En fait, la Turquie a aujourd'hui de vastes opportunités pour recruter des mercenaires en Syrie. Ce mécanisme a déjà été utilisé en Libye, il est maintenant utilisé au Haut-Karabakh. Qui peut garantir que cela ne se produira pas ailleurs et qui sait où cela sera essayé ensuite? Je suis très content que de nombreux pays du Moyen-Orient, y compris de nombreux pays arabes, évaluent correctement ce phénomène, réalisant à quel point cela peut représenter une menace grave pour la paix et la stabilité internationales.

Cette question ne s'adresse pas à une seule nation, elle affecte la communauté internationale en général parce que nous pouvons voir que certains changements se produisent dans le système de sécurité international, et que ces changements contiennent des éléments de guerre hybride. Des mercenaires sont engagés dans cette guerre. Et cette guerre hybride peut se manifester de différentes manières - elle peut se manifester de la manière que nous voyons dans le Haut-Karabakh, ou de la manière dont nous avons été témoins à Vienne, ou à Nice, en France ou au Canada. Ce problème existe déjà, et il appelle une réponse adéquate.

The Jerusalem Post - Ce n'est un secret pour personne qu'Israël a des relations très tendues avec la Turquie. Vous avez mentionné qu'Israël devrait garder cela à l'esprit en fournissant des armes à l'Azerbaïdjan. Israël est du même côté que la Turquie. Vos représentants ont-ils porté ce fait à l'attention d'Israël? Et comment ont-ils réagi à cela?

Premier ministre Nikol Pashinyan - Je peux dire que je ne pense pas que je devrais révéler le contenu des relations diplomatiques. Je viens de formuler l'aspect public de la question.
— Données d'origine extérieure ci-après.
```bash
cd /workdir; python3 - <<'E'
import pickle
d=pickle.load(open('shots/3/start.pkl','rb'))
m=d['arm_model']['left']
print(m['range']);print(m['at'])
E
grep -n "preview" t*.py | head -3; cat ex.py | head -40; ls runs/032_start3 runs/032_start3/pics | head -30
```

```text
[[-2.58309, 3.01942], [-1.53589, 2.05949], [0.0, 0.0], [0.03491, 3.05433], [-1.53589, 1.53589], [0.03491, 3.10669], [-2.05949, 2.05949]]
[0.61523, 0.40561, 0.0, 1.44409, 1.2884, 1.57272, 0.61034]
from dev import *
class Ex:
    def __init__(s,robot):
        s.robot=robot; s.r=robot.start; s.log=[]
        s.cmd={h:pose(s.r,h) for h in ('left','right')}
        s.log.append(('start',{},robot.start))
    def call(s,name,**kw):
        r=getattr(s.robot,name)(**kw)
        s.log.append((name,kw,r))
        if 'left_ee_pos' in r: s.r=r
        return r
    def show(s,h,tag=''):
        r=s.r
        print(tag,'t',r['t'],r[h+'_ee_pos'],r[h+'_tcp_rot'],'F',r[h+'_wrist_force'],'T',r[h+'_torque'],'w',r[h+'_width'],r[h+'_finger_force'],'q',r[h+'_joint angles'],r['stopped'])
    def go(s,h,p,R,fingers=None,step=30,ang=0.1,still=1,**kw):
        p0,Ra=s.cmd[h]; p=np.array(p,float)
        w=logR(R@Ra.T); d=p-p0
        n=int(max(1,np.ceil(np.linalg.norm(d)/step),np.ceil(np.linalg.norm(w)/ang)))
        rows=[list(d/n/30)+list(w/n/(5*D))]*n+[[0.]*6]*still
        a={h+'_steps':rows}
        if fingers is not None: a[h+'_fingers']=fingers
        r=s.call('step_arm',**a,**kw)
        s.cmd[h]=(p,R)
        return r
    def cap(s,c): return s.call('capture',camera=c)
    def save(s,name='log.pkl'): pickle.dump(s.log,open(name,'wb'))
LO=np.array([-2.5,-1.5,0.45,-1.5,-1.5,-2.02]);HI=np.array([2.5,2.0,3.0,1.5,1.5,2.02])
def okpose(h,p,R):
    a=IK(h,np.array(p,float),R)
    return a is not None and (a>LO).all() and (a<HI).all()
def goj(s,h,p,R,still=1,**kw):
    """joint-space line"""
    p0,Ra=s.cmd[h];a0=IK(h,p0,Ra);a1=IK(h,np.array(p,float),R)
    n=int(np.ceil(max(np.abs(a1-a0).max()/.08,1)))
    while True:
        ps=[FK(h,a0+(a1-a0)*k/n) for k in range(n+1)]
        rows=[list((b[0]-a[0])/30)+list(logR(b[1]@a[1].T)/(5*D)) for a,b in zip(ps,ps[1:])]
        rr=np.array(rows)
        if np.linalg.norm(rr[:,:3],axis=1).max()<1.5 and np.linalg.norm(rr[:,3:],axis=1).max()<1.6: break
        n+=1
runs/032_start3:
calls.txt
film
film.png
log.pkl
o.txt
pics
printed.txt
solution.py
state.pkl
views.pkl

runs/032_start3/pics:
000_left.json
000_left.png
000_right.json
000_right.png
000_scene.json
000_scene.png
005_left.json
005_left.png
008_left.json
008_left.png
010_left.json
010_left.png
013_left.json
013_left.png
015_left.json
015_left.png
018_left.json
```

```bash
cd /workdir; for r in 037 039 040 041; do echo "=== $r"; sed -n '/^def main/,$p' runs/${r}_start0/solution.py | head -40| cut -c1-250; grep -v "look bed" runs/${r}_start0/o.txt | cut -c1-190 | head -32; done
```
Veuillez adresser cette question à Israël à travers cette interview et laisser Israël y répondre en public.

The Jerusalem Post - Qu'est-ce qui poussera l'Arménie à renvoyer son Ambassadeur en Israël?

Premier ministre Nikol Pashinyan - C'est une question de pratique diplomatique, nous verrons. Nous voulons construire les bonnes relations avec tous les pays. Nous répondrons à cette question de la bonne manière et au bon moment.

Le Jerusalem Post - Le président Reuven Rivlin peu après que l'Arménie ait rappelé son Ambassadeur début octobre, a appelé son homologue arménien et lui a offert une aide humanitaire. Y a-t-il quelque chose que vous aimeriez obtenir d'Israël?

Premier ministre Nikol Pashinyan - Je l'ai déjà dit. Vous voyez, c'est une question à laquelle Israël ne devrait pas répondre pour nous, mais pour lui-même, de même que tous les autres pays. Parce que, par exemple, lors de ma conversation avec des journalistes européens, on me demande souvent ce que l'Union européenne devrait faire. Ma réponse est que l'Union européenne devrait le faire pour elle-même, pas pour l'Arménie. Il s'agit d'évaluer une situation et j'exprime simplement mon évaluation.

Il y a à peine 10 à 15 jours, j’ai dit dans mes entretiens que si l’Union européenne composait pour évaluer correctement le comportement de la Turquie dans notre région, au Haut-Karabakh, les conséquences seraient visibles en Europe. Et aujourd'hui, nous voyons ce qui se passe en Europe. Maintenant, je dis la même chose à propos d'Israël. Israël devrait se poser la question - ne combat-il pas de facto aux côtés de mercenaires contre le Haut-Karabakh? Est-ce une position pratique pour cela? Si c'est le cas, que Dieu soit avec lui.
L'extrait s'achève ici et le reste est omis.